“My lord,” replied Shikibu, prostrating himself, “your lordship’s intentions are just. Sogoro, indeed, deserves any punishment for his outrageous crime. But I humbly venture to submit that his wife and children cannot be said to be guilty in the same degree: I implore your lordship mercifully to be pleased to absolve them from so severe a punishment.”
“Where the sin of the father is great, the wife and children cannot be spared,” replied Kotsuke no Suke; and his councillor, seeing that his heart was hardened, was forced to obey his orders without further remonstrance.

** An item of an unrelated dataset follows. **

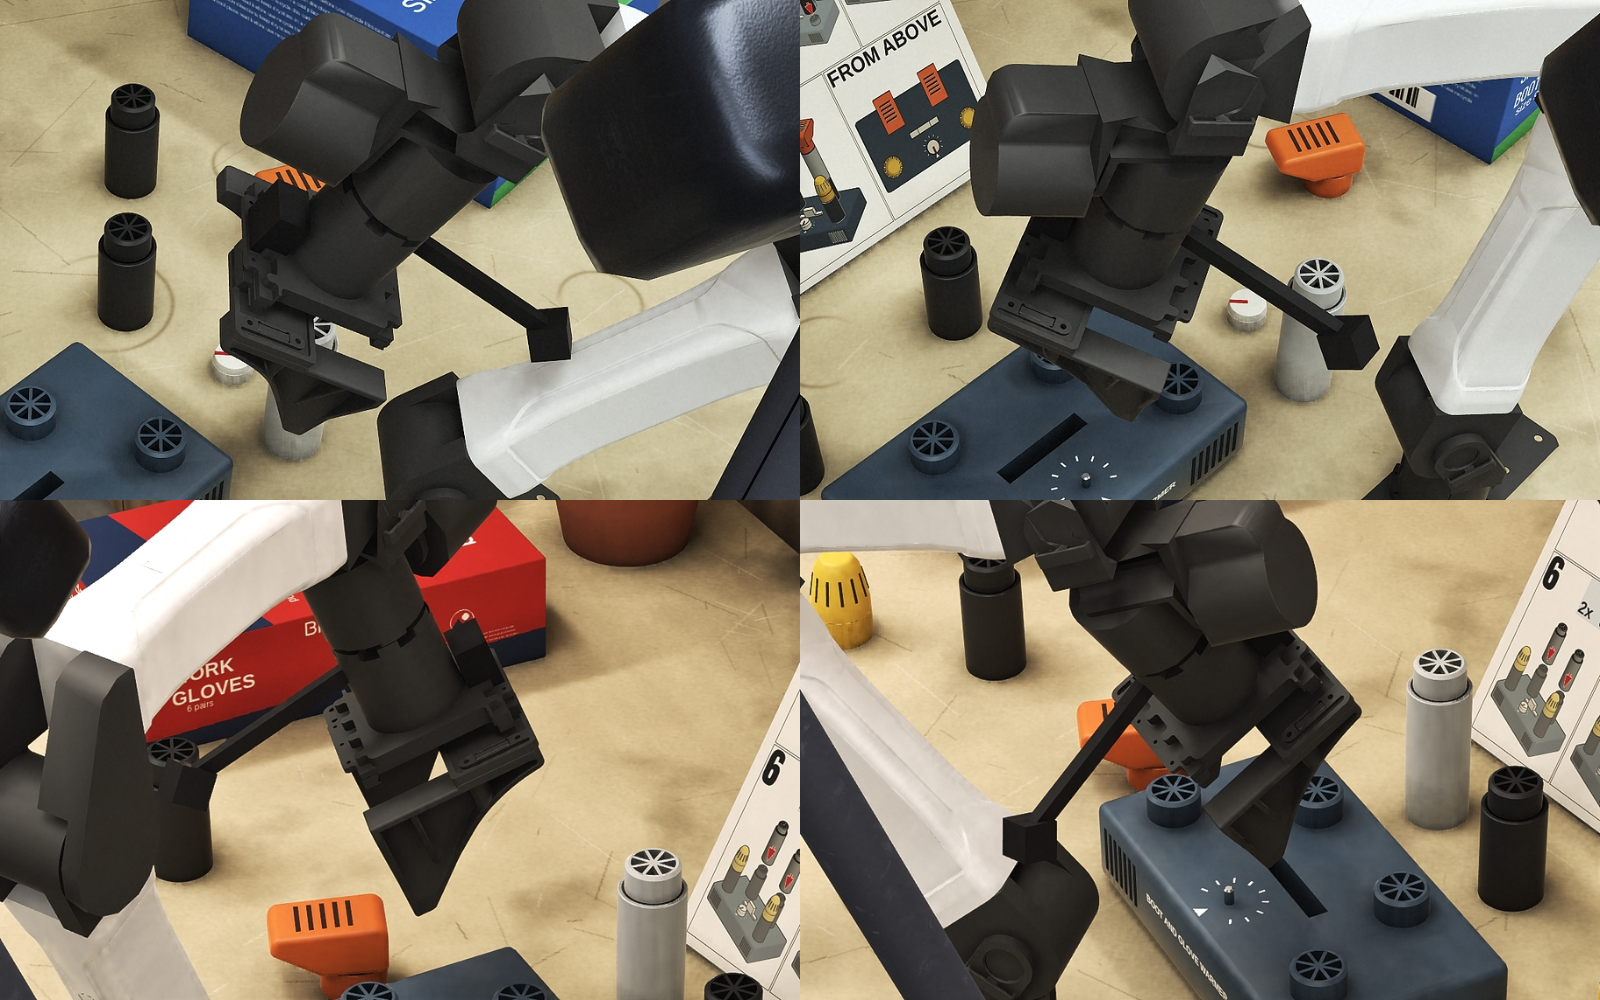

So Kotsuke no Suke, having obtained that Sogoro should be given up to him by the Government, caused him to be brought to his estate of Sakura as a criminal, in a litter covered with nets, and confined him in prison. When his case had been inquired into, a decree was issued by the Lord Kotsuke no Suke that he should be punished for a heinous crime; and on the 9th day of the 2d month of the second year of the period styled Shoho (A.D. 1644) he was condemned to be crucified. Accordingly Sogoro, his wife and children, and the elders of the hundred and thirty-six villages were brought before the Court-house of Sakura, in which were assembled forty-five chief officers. The elders were then told that, yielding to their petition, their lord was graciously pleased to order that the oppressive taxes should be remitted, and that the dues levied should not exceed those of the olden time. As for Sogoro and his wife, the following sentence was passed upon them:—
“Whereas you have set yourself up as the head of the villagers; whereas, secondly, you have dared to make light of the Government by petitioning his Highness the Shogun directly, thereby offering an insult to your lord; and whereas, thirdly, you have presented a memorial to the Gorojiu; and, whereas, fourthly, you were privy to a conspiracy: for these four heinous crimes you are sentenced to death by crucifixion. Your wife is sentenced to die in like manner; and your children will be decapitated.
“This sentence is passed upon the following persons:—
“Sogoro, chief of the village of Iwahashi, aged 48.
“His wife, Man, aged 38.
“His son, Gennosuke, aged 13.
“His son, Sohei, aged 10.
“His son, Kihachi, aged 7.”
The eldest daughter of Sogoro, named Hatsu, nineteen years of age, was married to a man named Jiuyemon, in the village of Hakamura, in Shitachi, beyond the river, in the territory of Matsudaira Matsu no Kami (the Prince of Sendai). His second daughter, whose name was Saki, sixteen years of age, was married to one Tojiuro, chief of a village on the property of my lord Naito Geki. No punishment was decreed against these two women.
The six elders who had accompanied Sogoro were told that although by good rights they had merited death, yet by the special clemency of their lord their lives would be spared, but that they were condemned to banishment. Their wives and children would not be attainted, and their property would be spared. The six men were banished to Oshima, in the province of Idzu.